Anche Como che vanta un fondatore illustre dato che venne edificata nel 59 a.C. per voler di Giulio Cesare nella zona prospiciente il lago e dapprima bonificata in quanto paludosa alla confluenza dei fiumi e costruita con strade parallele e perpendicolari a mo’ di accampamento militare, può offrire numerose attestazioni del suo passato: anche Novum Comum (che sostituì il borgo originario celtico di Spina Verde-Prestino sito in zona collinare a pochi km. dal lago) era dotata di numerose ville, infrastrutture stradali, un teatro e mura in grado di difenderla, come quelle visibili con le terme di viale Lecco o il Ninfeo della villa all’ incrocio tra via Zezio e via Grossi, oltre ai resti in città.
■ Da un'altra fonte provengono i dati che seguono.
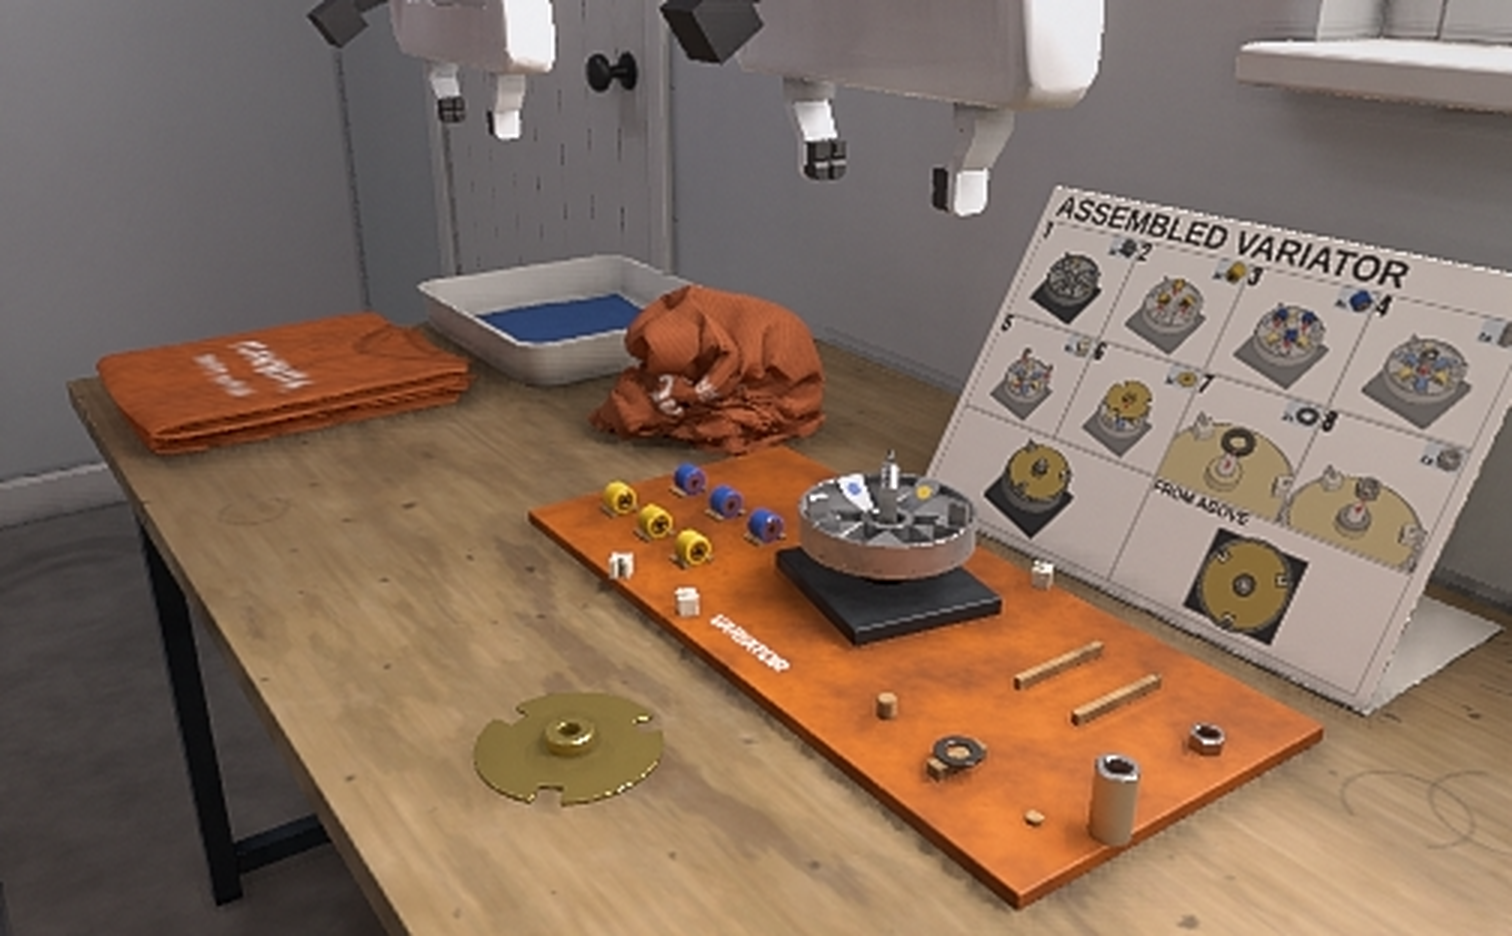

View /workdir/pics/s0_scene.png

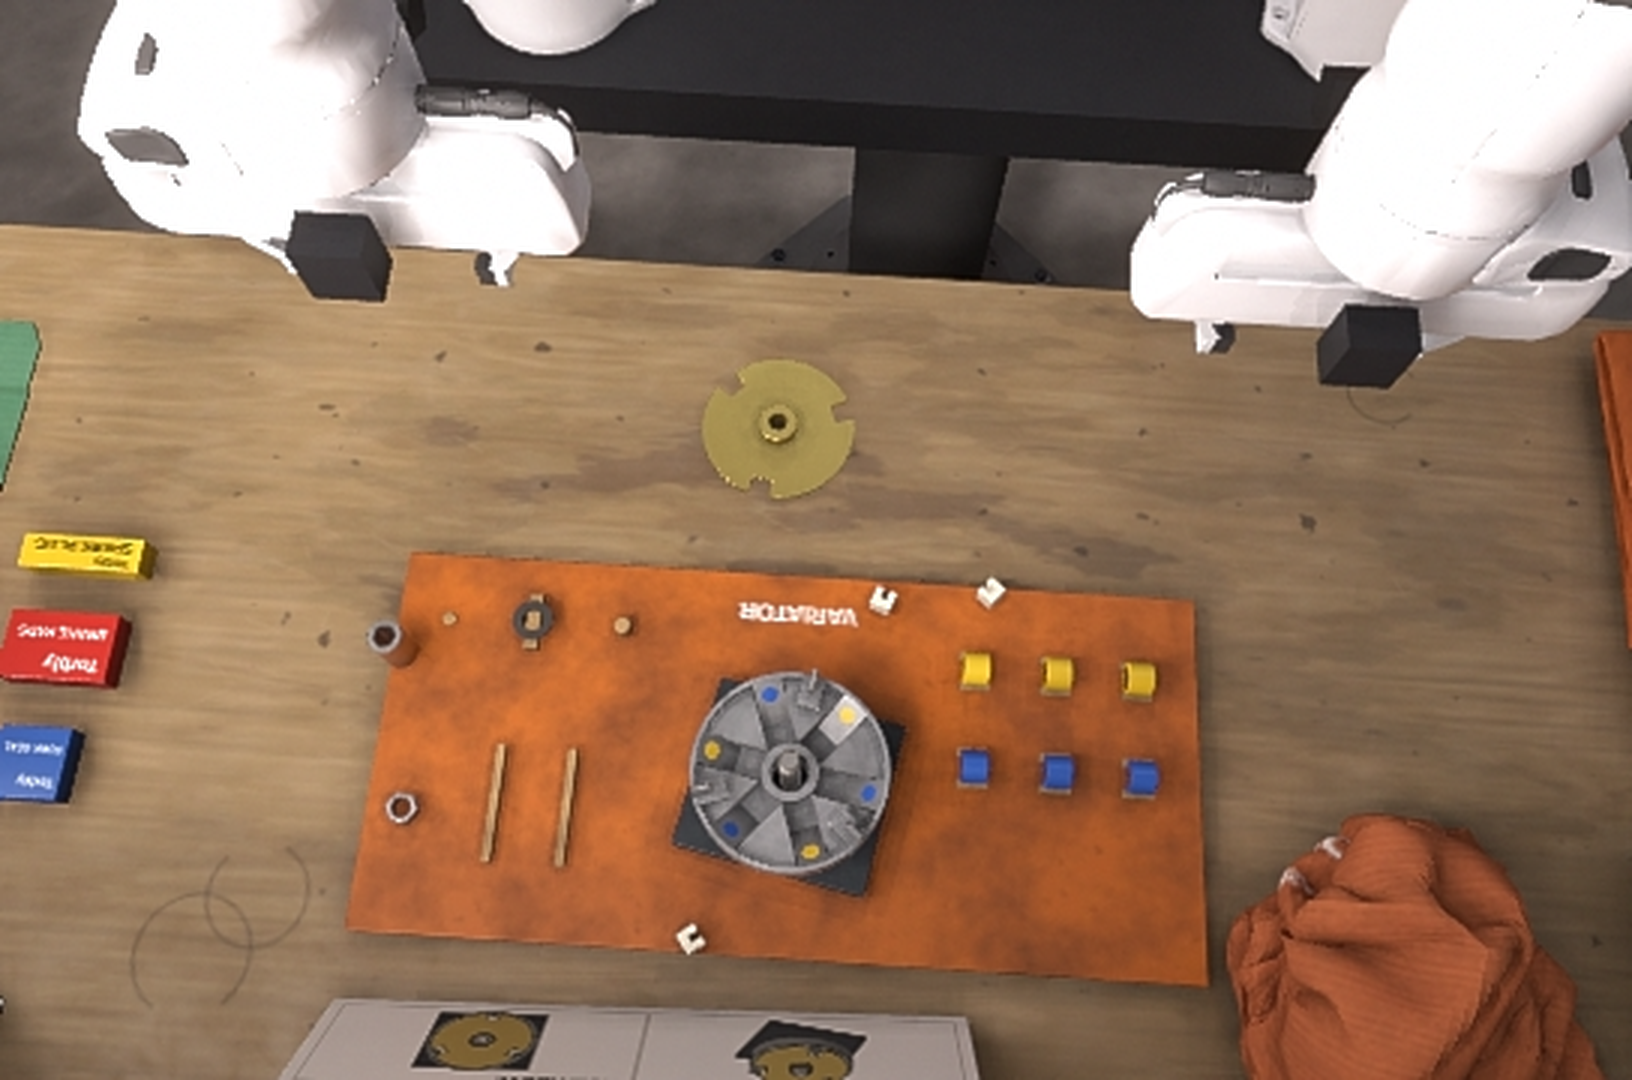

Alcuni di questi tesori come le mura e le sue torri che nel tempo han subito restauri, aggiunte, demolizioni. Grazie alla menzione della cortina muraria (Carme 35 di Catullo indirizzato al poeta comasco Cecilio, la cui statua marmorea abbellisce le mure esterne del locale Duomo lato verso il Teatro sociale che nella parte d’ entrata centrale mostrano le altrettante di Plinio il Vecchio (autore della celeberrima Naturalis Historia nonchè scienziato e ammiraglio della flotta romana e che perì per studiare il fenomeno dell’ eruzione del Vesuvio del 79 d.C. e per dar soccorso alla gente di Pompei, Ercolano e Stabia che cercavano salvezza verso il mare) e di suo nipote Plinio il Giovane (che nelle sue Epistulae ci ha narrato l’evolversi della catastrofe).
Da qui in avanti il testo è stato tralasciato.